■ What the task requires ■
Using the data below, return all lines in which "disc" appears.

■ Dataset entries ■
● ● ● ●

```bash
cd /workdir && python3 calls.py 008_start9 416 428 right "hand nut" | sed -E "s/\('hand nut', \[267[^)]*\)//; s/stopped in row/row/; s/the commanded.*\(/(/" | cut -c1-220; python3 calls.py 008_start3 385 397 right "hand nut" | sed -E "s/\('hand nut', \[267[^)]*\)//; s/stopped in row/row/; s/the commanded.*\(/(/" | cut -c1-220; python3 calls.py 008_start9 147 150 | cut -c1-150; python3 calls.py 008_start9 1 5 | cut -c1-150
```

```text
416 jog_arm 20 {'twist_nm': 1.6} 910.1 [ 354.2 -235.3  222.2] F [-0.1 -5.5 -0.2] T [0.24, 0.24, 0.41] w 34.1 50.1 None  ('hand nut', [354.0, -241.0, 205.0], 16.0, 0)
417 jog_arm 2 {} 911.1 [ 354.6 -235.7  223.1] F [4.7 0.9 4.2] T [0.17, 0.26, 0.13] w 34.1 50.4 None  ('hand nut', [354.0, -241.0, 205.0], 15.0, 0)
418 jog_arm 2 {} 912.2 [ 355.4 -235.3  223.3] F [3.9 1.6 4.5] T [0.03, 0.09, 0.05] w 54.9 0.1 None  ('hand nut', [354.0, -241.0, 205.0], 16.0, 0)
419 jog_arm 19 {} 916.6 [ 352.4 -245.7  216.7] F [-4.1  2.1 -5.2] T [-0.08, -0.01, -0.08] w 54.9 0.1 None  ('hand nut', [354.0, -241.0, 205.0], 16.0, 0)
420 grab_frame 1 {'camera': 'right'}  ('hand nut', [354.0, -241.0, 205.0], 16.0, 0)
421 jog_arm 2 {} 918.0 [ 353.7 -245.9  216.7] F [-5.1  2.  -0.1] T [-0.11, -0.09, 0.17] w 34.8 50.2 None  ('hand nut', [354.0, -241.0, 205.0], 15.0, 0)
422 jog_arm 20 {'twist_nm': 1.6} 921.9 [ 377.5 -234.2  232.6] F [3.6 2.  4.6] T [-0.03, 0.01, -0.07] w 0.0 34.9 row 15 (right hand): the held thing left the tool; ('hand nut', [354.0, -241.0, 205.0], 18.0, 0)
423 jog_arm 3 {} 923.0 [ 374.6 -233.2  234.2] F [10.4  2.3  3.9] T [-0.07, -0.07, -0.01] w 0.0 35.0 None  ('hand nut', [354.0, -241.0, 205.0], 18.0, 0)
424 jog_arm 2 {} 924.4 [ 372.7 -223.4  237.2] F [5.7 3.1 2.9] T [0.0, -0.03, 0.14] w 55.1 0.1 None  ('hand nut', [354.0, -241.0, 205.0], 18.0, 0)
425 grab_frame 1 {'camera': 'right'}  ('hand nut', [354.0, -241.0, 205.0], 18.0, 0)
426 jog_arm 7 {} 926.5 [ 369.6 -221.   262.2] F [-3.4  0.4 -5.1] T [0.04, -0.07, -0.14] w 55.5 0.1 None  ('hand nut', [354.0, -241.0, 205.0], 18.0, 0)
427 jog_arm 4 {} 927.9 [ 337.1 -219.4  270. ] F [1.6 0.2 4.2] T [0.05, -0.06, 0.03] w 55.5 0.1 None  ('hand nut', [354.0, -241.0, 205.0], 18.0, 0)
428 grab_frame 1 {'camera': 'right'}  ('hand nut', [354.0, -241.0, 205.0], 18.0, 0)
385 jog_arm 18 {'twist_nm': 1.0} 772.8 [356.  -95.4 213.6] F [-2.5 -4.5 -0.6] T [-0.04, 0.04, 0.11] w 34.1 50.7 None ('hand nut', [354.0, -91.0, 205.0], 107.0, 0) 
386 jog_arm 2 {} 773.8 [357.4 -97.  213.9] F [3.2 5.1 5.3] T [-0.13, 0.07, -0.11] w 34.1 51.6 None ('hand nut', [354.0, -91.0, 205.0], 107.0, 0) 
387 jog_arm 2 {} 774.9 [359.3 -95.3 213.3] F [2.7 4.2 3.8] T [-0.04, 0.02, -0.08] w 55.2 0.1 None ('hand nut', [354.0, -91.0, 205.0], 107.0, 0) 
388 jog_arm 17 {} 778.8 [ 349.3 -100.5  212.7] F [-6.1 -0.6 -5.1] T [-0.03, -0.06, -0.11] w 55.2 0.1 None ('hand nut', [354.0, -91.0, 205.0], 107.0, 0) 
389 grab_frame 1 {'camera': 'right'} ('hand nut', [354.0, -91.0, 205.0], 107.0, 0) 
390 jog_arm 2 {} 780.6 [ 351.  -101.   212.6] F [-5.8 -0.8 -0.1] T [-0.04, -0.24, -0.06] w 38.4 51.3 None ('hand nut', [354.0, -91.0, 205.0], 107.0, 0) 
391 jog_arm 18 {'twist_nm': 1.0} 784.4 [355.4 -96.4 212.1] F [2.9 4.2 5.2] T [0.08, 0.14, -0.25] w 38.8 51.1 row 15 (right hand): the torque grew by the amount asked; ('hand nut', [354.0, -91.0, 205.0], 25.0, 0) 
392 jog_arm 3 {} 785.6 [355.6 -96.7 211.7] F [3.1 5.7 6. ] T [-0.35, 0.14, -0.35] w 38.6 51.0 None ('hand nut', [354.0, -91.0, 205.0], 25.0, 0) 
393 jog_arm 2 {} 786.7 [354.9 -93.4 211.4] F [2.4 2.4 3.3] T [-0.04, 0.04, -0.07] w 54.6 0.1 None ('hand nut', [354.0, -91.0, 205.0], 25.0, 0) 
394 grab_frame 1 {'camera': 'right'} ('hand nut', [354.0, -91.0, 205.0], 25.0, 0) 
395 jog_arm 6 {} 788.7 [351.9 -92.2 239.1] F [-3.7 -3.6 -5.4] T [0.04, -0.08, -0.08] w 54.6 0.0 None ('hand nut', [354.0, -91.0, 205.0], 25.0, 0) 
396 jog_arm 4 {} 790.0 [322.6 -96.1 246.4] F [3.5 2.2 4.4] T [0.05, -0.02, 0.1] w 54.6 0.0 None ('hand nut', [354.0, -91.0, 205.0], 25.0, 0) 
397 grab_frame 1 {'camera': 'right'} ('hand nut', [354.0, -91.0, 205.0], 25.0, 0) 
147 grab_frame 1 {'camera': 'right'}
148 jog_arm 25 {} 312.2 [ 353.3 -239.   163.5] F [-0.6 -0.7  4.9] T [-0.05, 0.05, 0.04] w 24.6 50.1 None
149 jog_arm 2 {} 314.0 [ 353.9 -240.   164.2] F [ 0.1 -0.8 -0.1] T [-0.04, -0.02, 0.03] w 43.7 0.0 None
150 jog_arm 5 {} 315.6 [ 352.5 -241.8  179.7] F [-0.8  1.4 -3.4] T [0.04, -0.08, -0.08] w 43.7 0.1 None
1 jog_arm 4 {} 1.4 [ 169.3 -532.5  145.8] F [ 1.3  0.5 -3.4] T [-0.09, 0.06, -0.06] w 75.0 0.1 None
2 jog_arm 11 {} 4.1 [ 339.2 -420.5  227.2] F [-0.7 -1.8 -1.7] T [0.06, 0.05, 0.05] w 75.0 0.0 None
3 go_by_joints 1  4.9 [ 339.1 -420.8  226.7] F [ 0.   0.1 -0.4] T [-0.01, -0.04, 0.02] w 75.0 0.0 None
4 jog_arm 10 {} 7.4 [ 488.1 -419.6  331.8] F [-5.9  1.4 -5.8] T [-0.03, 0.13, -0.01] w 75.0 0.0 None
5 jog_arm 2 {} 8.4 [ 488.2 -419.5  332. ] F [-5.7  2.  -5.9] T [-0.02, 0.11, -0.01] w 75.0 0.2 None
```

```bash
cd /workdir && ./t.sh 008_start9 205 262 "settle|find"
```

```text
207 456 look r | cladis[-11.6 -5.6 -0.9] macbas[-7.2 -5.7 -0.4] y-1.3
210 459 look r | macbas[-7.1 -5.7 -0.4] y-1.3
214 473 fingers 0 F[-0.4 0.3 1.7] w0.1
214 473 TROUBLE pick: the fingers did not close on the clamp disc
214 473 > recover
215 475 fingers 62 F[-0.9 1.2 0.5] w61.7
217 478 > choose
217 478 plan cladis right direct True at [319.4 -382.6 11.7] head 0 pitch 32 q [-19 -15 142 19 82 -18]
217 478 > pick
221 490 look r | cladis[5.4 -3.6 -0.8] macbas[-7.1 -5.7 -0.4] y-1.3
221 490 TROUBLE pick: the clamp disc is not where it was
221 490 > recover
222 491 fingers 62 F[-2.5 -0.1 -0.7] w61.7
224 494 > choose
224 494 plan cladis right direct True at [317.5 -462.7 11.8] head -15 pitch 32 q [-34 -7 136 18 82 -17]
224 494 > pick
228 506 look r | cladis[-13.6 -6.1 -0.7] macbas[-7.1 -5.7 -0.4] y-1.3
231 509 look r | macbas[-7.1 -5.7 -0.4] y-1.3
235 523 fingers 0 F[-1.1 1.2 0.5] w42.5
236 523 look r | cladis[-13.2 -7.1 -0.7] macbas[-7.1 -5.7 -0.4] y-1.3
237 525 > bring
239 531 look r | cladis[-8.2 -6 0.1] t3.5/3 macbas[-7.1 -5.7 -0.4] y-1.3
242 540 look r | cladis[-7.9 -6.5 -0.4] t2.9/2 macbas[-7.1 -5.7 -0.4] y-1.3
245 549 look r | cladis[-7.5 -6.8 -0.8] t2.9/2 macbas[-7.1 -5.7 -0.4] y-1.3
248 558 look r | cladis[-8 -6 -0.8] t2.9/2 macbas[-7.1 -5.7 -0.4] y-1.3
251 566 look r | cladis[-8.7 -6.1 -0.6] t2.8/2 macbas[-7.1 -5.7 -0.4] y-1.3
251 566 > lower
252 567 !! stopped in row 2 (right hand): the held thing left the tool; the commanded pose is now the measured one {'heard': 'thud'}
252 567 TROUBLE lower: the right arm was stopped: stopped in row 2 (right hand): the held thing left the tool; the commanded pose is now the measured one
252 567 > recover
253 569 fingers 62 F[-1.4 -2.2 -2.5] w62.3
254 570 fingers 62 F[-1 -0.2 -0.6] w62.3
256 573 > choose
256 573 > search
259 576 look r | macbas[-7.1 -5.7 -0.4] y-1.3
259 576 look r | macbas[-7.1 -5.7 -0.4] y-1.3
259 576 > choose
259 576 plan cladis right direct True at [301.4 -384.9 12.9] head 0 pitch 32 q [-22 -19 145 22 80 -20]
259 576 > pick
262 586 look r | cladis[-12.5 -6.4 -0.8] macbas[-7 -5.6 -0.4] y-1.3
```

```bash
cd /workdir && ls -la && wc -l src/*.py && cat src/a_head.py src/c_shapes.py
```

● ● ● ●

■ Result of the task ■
214 473 TROUBLE pick: the fingers did not close on the clamp disc
221 490 TROUBLE pick: the clamp disc is not where it was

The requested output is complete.